The absurdity of that moment inspired her next chapter: a television pilot titled “The Real Witches of Salem,” now in development in Los Angeles, where Sabrina is represented as a screenwriter.

“It’s a docu-style series about everything I went through: the humor, the heartbreak, the rivalry. You literally can’t script it better than real life,” she said.

Despite her proximity to Salem’s occult legacy, Sabrina insists her practice stays rooted in the light.

“I don’t do spells,” she said firmly. “They interfere with free will. I’ll do protective candle work — light, bright stuff — but never something that manipulates someone else.”

Her readings range from the mystical to the practical.

“One woman came with chronic pain from dental work. The cards pointed to healing through balance, magnesium, salt, even potassium. Sometimes the simplest remedies come from the spirit world,” she said.

She’s also known for what she calls “psychic spying” using tarot to intuit outcomes of court cases or business conflicts.

“It’s not dark,” she insisted. “It’s strategic. I just help people see the players clearly.”

Her client list spans surprising sectors: defense contractors, entertainment executives, even energy professionals.

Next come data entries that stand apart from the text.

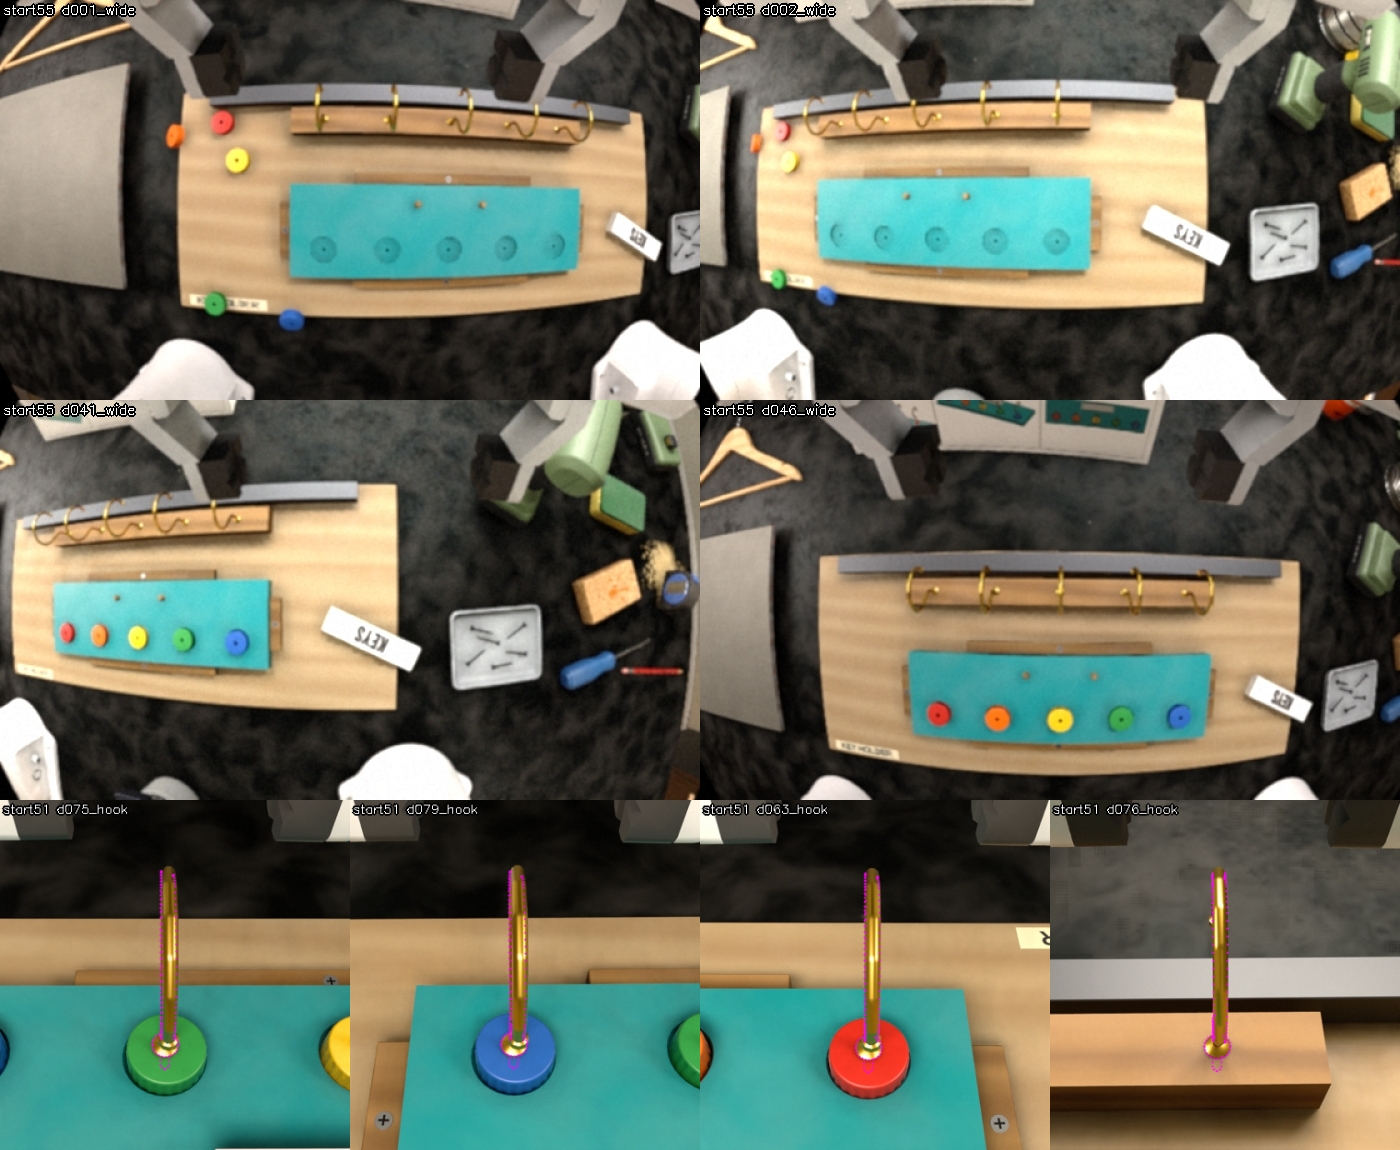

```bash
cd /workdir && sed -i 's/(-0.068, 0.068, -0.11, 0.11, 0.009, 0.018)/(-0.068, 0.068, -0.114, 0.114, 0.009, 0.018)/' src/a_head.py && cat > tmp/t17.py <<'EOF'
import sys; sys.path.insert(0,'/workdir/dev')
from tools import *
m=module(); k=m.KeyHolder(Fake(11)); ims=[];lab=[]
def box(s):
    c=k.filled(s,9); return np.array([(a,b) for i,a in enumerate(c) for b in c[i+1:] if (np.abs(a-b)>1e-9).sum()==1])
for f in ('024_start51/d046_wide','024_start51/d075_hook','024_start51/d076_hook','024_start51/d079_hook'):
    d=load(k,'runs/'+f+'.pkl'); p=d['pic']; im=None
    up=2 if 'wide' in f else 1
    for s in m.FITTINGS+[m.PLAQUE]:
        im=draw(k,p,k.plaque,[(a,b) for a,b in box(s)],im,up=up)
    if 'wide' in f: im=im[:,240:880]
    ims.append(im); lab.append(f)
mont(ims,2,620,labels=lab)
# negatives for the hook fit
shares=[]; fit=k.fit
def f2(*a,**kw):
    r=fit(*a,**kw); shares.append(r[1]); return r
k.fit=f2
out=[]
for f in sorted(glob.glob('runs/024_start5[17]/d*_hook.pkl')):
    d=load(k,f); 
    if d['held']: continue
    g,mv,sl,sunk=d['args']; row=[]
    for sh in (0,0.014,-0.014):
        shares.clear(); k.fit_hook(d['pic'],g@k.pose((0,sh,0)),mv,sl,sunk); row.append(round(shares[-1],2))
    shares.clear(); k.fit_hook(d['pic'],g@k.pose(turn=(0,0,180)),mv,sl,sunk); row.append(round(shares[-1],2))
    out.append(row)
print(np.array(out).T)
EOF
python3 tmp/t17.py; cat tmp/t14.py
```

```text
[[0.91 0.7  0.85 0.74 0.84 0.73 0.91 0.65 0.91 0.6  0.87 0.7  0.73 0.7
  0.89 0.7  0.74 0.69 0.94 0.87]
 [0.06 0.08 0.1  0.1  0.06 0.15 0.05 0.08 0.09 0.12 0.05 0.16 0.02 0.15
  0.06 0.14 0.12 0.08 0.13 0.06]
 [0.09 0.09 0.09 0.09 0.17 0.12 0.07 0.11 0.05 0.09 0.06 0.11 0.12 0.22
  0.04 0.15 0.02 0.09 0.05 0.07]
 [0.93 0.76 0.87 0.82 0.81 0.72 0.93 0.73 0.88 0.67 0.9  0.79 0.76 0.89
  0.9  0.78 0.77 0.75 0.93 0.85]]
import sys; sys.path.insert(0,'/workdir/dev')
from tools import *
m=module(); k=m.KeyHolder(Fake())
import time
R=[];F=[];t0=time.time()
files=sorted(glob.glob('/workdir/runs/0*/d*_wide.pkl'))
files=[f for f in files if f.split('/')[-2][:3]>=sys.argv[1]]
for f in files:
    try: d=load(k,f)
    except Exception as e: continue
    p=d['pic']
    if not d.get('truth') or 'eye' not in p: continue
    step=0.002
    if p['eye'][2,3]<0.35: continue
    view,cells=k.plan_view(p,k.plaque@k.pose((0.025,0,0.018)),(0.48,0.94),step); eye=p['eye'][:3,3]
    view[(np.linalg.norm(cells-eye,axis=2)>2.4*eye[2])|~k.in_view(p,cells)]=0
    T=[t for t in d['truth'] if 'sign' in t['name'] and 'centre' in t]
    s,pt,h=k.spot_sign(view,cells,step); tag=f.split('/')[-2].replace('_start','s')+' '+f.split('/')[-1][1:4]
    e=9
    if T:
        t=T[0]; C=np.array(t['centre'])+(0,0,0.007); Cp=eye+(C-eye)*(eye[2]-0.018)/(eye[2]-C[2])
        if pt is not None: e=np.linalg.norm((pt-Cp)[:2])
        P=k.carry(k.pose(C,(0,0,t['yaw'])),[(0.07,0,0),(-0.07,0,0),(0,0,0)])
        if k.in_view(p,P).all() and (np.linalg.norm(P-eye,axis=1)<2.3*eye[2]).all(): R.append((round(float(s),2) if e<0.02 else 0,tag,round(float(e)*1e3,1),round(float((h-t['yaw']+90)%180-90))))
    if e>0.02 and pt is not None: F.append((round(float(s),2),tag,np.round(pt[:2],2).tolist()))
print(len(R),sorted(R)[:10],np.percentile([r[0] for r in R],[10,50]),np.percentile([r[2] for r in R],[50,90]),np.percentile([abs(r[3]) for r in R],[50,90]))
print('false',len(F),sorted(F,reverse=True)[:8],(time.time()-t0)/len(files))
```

“It’s wild,” she said. “You’d be shocked how many people in those fields believe in this stuff.”

When she’s not reading, Sabrina moonlights as a tour guide, leading visitors through Salem’s haunted history. She dreams of expanding those tours to Marblehead, highlighting figures like Wilmot Redd, one of the town’s residents executed during the Salem witch hysteria.

“Marblehead always gets left out of the story,” she said. “But it was part of that energy too.”

She also hopes to revive local legends like the “Screaming Beach” ghost, a spectral woman said to hover above the sand where pirates once roamed.

“We all saw her once while working at the Barnacle when I was a teenager,” Sabrina said. “A woman in white, floating. Everyone saw it.”

Through all of it, the spirits, the evictions, the psychic overload, Sabrina remains disarmingly grounded. She’s a mother of two daughters, a turning point she said “opened her psychic gifts to the next level.”

Between readings, she journals constantly, “just to keep all the information straight.” She prefers texting over tech.

“I’m the opposite of AI,” she joked. “People just text me, boom, you’re in the schedule.”

Her Instagram, @SabrinaTheGoodWitch__, serves as her digital coven. It’s where new clients find her, and where, she said, “the real magic happens: connection, laughter, and healing.” You can also reach her at (207) 337-0989.

Sabrina the Good Witch cuts through the mystique that usually surrounds psychics as she reads tarot cards.

As we finished talking, Sabrina shuffled her deck and pulled one card at random. The Devil. She smiled at the irony.

“People think it’s bad, but it’s really about passion,” she said. “Intensity. The pull of what binds us. For me, that’s the work, staying balanced in all that energy.”